The previous chapter focused on building microservices, but this chapter is all about building systems. Again, one microservice doesn’t make a service—they come in systems. When you embrace the microservice architectural style, you will have dozens of microservices. Managing two microservices, as we did in the last chapter, is easy. The more microservices you use, the more complex the application becomes.

First, we will learn how service discovery can be used to address location transparency and mobility. Then, we will discuss resilience and stability patterns such as timeouts, circuit breakers, and fail-overs.

Service Discovery

When you have a set of microservices, the first question you have to answer is: how will these microservices locate each other? In order to communicate with another peer, a microservice needs to know its address. As we did in the previous chapter, we could hard-code the address (event bus address, URLs, location details, etc.) in the code or have it externalized into a configuration file. However, this solution does not enable mobility. Your application will be quite rigid and the different pieces won’t be able to move, which contradicts what we try to achieve with microservices.

Client- and Server-Side Service Discovery

Microservices need to be mobile but addressable. A consumer needs to be able to communicate with a microservice without knowing its exact location in advance, especially since this location may change over time. Location transparency provides elasticity and dynamism: the consumer may call different instances of the microservice using a round-robin strategy, and between two invocations the microservice may have been moved or updated.
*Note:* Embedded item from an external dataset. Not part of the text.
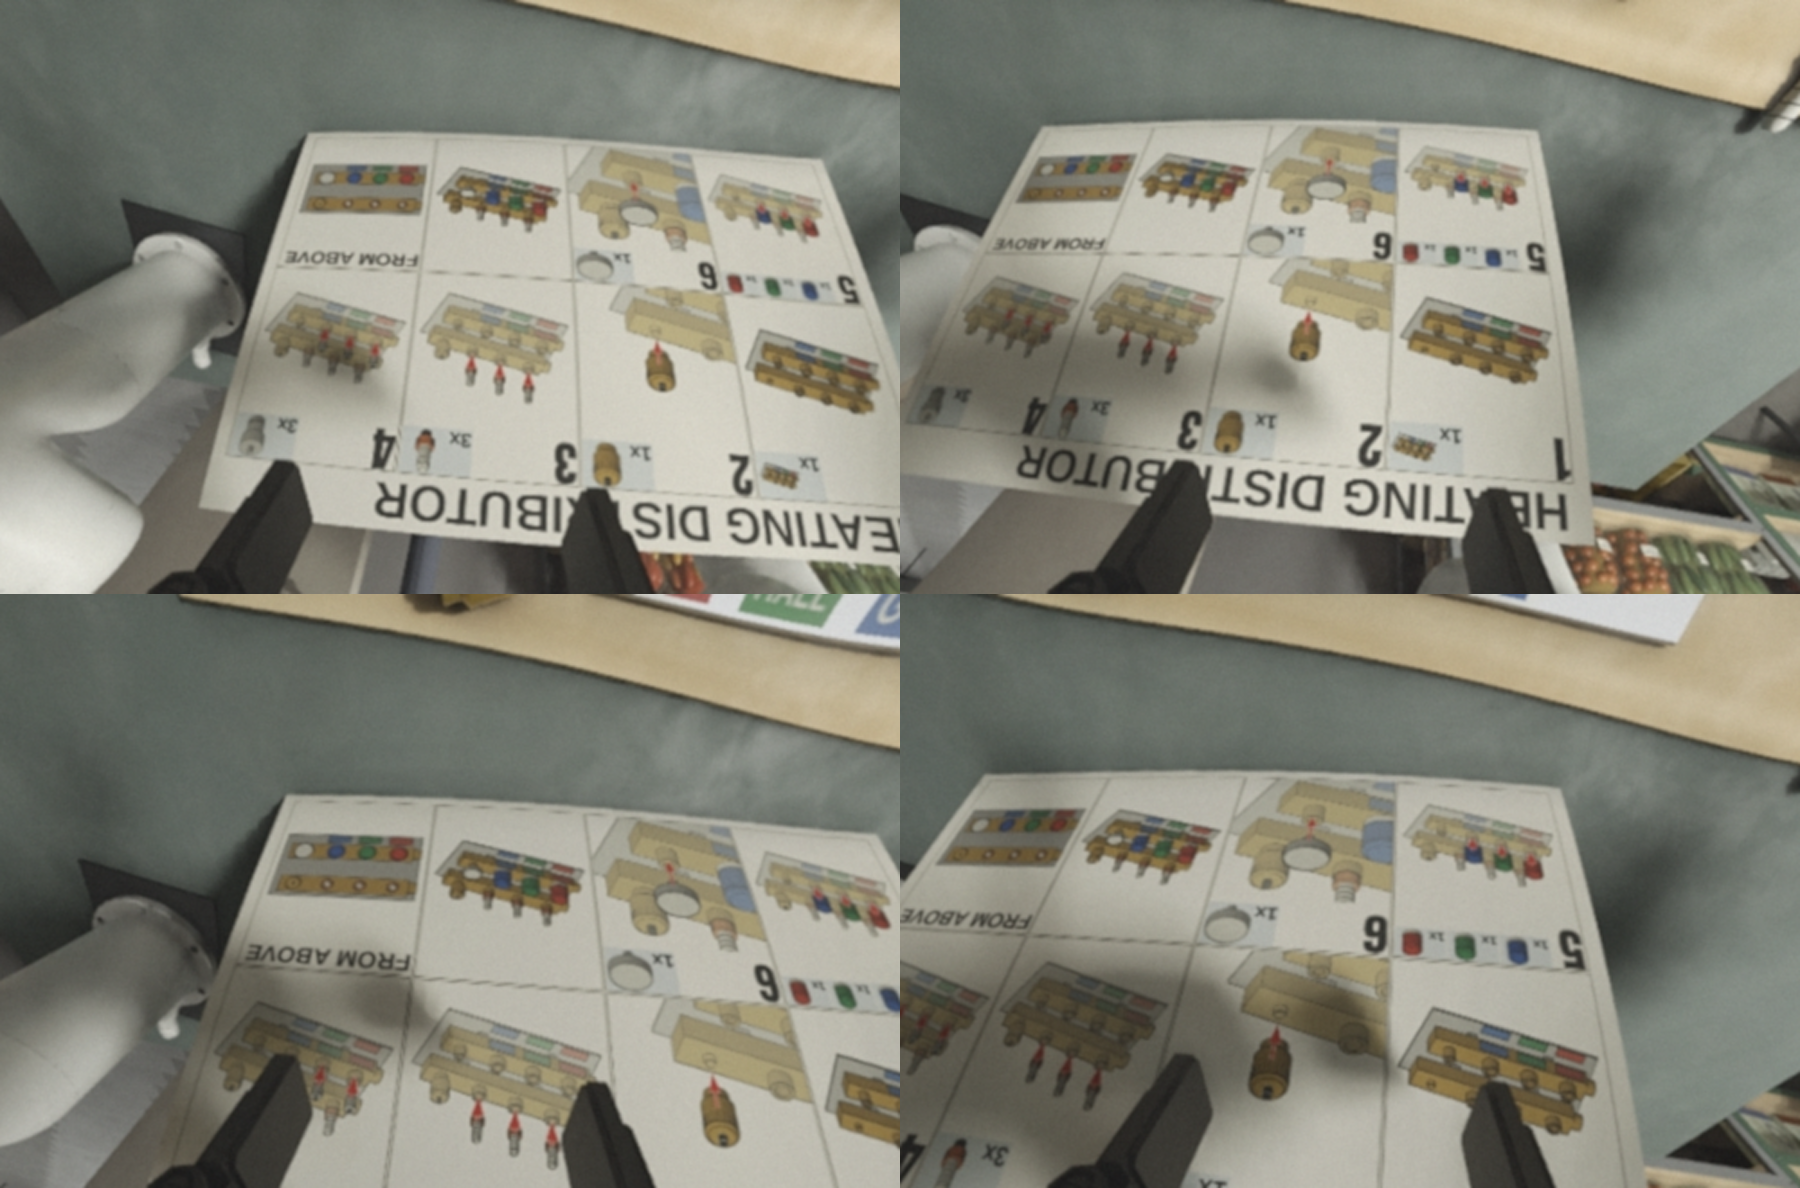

Location transparency can be addressed by a pattern called service discovery. Each microservice should announce how it can be invoked and its characteristics, including its location of course, but also other metadata such as security policies or versions. These announcements are stored in the service discovery infrastructure, which is generally a service registry provided by the execution environment. A microservice can also decide to withdraw its service from the registry. A microservice looking for another service can also search this service registry to find matching services, select the best one (using any kind of criteria), and start using it. These interactions are depicted in Figure 4-1.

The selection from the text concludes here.